Today, 19, 000 teachers are recorded amongst the Internally Displaced Persons (IDPs) in the Northeast part of our country; while over 600 teachers have lost their lives to terror attacks.

They included 308 teachers in Borno; 75 in Adamawa; 18 in Yobe; 25 in Kaduna; 120 in Plateau; 63 in Kano and 2 in Gombe state. Central to the belief system of Boko Haram, is that ‘Western’ education is a ‘sin’, and they have therefore targeted teachers; pupils and educational infrastructure in the Northeast of Nigeria.

The people of these states have suffered untold hardships and that is made particularly vicious by the fact that these are already disadvantaged people and states in the first place, and so the little that they possess has been systematically targeted for destruction by the insurgency.

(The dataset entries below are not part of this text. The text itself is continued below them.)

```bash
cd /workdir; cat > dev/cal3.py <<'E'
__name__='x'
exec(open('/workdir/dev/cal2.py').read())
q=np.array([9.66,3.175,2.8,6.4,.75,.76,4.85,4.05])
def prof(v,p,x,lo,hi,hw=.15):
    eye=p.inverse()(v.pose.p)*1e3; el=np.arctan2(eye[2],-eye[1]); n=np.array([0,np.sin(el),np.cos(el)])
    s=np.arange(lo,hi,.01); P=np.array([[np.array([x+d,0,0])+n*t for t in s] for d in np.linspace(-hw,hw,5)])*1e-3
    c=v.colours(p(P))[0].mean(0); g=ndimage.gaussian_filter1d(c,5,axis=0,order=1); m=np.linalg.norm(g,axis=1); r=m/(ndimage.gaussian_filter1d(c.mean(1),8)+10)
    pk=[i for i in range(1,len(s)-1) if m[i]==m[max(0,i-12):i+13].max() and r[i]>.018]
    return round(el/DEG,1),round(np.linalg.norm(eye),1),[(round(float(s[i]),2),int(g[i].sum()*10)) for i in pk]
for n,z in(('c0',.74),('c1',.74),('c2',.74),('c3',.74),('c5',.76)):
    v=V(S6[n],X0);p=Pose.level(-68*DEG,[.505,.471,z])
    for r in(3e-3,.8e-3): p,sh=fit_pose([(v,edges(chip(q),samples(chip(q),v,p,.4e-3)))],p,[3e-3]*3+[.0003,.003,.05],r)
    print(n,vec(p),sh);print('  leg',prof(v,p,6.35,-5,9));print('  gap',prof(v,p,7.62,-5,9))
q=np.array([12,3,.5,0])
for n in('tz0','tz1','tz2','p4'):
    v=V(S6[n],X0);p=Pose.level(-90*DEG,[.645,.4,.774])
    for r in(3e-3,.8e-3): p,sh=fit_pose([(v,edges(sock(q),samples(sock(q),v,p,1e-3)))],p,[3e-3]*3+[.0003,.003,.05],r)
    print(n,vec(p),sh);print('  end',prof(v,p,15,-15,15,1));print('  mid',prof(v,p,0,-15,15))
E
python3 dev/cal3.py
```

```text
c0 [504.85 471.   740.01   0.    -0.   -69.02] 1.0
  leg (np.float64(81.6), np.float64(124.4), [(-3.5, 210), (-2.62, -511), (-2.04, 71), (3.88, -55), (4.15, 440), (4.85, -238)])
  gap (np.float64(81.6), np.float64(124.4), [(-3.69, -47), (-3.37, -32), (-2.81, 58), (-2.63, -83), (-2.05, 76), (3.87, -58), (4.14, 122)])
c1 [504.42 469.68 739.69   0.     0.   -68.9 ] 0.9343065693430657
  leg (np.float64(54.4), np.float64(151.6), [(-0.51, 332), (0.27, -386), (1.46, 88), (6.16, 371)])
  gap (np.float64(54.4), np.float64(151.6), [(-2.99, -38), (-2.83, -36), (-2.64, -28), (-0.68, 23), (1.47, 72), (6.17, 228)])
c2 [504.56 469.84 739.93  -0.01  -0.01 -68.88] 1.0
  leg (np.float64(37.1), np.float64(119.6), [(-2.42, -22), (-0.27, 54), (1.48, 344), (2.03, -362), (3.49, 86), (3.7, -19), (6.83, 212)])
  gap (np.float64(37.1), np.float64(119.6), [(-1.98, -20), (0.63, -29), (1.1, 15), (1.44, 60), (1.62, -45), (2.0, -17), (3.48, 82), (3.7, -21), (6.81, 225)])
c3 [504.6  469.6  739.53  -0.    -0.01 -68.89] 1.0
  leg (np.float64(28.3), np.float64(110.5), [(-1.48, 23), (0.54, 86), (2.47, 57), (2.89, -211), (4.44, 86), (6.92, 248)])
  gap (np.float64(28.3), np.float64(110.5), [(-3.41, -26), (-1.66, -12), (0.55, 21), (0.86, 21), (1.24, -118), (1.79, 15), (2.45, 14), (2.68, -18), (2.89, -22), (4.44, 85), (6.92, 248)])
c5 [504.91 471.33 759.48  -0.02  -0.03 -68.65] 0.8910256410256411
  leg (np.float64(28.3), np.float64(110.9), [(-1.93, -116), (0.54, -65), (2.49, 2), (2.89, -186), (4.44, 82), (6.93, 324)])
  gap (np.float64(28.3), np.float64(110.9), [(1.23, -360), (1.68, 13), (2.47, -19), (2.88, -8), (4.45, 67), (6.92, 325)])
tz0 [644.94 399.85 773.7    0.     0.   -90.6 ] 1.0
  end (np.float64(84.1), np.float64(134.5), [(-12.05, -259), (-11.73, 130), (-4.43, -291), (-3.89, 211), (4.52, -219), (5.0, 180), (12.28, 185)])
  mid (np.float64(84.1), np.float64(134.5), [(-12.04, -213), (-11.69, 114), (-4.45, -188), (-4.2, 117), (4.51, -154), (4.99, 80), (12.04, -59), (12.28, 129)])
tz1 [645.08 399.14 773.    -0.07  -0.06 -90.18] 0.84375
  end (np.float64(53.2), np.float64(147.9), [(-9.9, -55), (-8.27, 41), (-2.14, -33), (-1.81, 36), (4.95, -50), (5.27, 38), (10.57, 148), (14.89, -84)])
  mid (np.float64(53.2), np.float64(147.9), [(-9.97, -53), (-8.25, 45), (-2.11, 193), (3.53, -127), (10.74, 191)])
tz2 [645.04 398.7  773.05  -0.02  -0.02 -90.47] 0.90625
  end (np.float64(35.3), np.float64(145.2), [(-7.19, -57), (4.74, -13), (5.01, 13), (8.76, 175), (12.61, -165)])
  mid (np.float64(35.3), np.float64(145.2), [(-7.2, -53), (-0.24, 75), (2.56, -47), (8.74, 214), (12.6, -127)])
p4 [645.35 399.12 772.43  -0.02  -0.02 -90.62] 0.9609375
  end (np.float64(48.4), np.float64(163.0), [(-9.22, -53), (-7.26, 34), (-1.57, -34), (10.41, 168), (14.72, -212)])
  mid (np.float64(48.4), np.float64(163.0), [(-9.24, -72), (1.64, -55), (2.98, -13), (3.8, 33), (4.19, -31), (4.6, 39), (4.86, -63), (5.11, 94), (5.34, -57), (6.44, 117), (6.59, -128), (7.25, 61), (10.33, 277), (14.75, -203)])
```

Reconstruction of infrastructure

It is imperative not only to defeat Boko Haram, but to also begin a process of rehabilitation and reconstruction of infrastructure, particularly educational infrastructure, in that part of Nigeria.

And the best way to defeat the fanatical and backwards ideology is to ensure that education is given a pride of place for girls and boys so they can help to build their states, region and our country in general, in an atmosphere of peace and democratic consolidation.

In that process, adequately remunerated and motivated teachers will play a central role.

As we talk about our teachers and their plight, a tragedy of monumental proportions is unfolding amongst Nigerian students at the tertiary level of education. The National Association of Nigerian Students (NANS) has made a transition from conscience of Nigerian society to an association of student touts and thugs.

I say that with pain in my heart, because as President of the University of Lagos’ Marxist League in 1980/81, it was my generation of student activists that drew up the NANS NIGERIAN STUDENTS CHARTER OF DEMANDS.

It was a very militant, democratic and anti-dictatorship platform, which represented the yearnings of Nigerian students for a patriotic education that served Nigeria’s development and was in tandem with the demands of the Nigerian working people and the patriotic democratic movement in Nigeria.

Nigerian students had a proud tradition of standing for the best interests of the Nigerian people. But today the story is different.
Our student movement has become an organization of thugs and touts available for the highest bidder, usually the most despicable and corrupt politicians in the land. NANS now issues very dubious awards as it did this week to the controversial politician Buruji Kasahamu. And a few weeks ago, it was also hired to demonstrate in support of Bukola Saraki!

Certainly, that is not the same NANS that we painstakingly built as a platform of ideals and patriotism. If we wait long enough, everything changes.

In NANS case, the change is for the worst and its mercenary condition just shows that Nigeria’s future is in considerable jeopardy with the type of characters posturing in today’s NANS leadership! Pity.